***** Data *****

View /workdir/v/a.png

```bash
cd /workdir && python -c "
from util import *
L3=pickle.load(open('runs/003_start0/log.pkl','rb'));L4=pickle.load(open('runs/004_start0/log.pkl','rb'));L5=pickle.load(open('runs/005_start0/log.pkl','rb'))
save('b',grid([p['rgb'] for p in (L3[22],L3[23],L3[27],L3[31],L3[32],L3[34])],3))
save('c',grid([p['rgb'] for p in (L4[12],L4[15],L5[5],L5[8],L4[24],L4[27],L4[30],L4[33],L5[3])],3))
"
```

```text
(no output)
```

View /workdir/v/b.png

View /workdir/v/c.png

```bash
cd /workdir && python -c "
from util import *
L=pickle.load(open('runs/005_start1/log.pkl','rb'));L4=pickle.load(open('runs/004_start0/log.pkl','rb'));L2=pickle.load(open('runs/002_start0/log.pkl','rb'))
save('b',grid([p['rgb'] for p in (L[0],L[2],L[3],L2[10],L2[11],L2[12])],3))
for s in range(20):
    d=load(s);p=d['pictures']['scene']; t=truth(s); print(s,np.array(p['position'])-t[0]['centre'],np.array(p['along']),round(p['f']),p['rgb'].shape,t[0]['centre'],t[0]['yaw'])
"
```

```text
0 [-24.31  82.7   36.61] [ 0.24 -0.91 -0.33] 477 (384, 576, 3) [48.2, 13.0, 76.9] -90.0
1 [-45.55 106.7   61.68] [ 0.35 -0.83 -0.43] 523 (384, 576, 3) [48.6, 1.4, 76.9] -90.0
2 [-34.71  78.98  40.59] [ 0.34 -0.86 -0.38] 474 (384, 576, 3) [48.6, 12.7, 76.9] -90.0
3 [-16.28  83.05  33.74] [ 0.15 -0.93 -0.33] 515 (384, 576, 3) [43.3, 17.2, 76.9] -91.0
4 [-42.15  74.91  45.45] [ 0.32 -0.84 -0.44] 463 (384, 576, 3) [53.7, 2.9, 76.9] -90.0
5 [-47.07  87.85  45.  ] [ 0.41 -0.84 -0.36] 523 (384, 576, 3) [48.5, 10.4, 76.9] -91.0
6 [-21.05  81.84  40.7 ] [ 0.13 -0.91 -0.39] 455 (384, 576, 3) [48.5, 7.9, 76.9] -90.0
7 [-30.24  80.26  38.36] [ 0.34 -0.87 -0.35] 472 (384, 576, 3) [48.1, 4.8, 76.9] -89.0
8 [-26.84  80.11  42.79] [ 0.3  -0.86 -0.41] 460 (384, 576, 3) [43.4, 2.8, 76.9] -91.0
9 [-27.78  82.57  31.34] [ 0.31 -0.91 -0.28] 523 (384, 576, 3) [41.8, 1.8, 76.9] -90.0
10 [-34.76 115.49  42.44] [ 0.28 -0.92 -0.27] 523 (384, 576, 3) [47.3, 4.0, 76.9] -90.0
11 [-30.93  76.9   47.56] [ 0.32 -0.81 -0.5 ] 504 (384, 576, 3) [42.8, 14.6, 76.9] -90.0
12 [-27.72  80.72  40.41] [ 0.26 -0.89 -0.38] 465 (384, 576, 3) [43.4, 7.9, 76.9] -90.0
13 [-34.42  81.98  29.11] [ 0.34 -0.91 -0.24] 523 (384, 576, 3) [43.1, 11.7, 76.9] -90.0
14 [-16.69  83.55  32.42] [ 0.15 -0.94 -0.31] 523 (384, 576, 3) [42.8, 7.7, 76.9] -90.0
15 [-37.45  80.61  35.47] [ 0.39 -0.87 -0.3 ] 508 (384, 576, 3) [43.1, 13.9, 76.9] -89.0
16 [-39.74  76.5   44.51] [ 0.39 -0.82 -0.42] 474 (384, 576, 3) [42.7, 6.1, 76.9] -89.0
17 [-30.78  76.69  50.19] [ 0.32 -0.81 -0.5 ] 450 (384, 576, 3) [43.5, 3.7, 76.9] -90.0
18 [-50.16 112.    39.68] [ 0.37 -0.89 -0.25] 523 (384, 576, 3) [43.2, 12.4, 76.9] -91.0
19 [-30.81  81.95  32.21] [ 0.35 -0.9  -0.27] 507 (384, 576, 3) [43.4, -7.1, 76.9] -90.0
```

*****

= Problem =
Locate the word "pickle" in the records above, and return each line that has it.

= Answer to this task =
L3=pickle.load(open('runs/003_start0/log.pkl','rb'));L4=pickle.load(open('runs/004_start0/log.pkl','rb'));L5=pickle.load(open('runs/005_start0/log.pkl','rb'))
L=pickle.load(open('runs/005_start1/log.pkl','rb'));L4=pickle.load(open('runs/004_start0/log.pkl','rb'));L2=pickle.load(open('runs/002_start0/log.pkl','rb'))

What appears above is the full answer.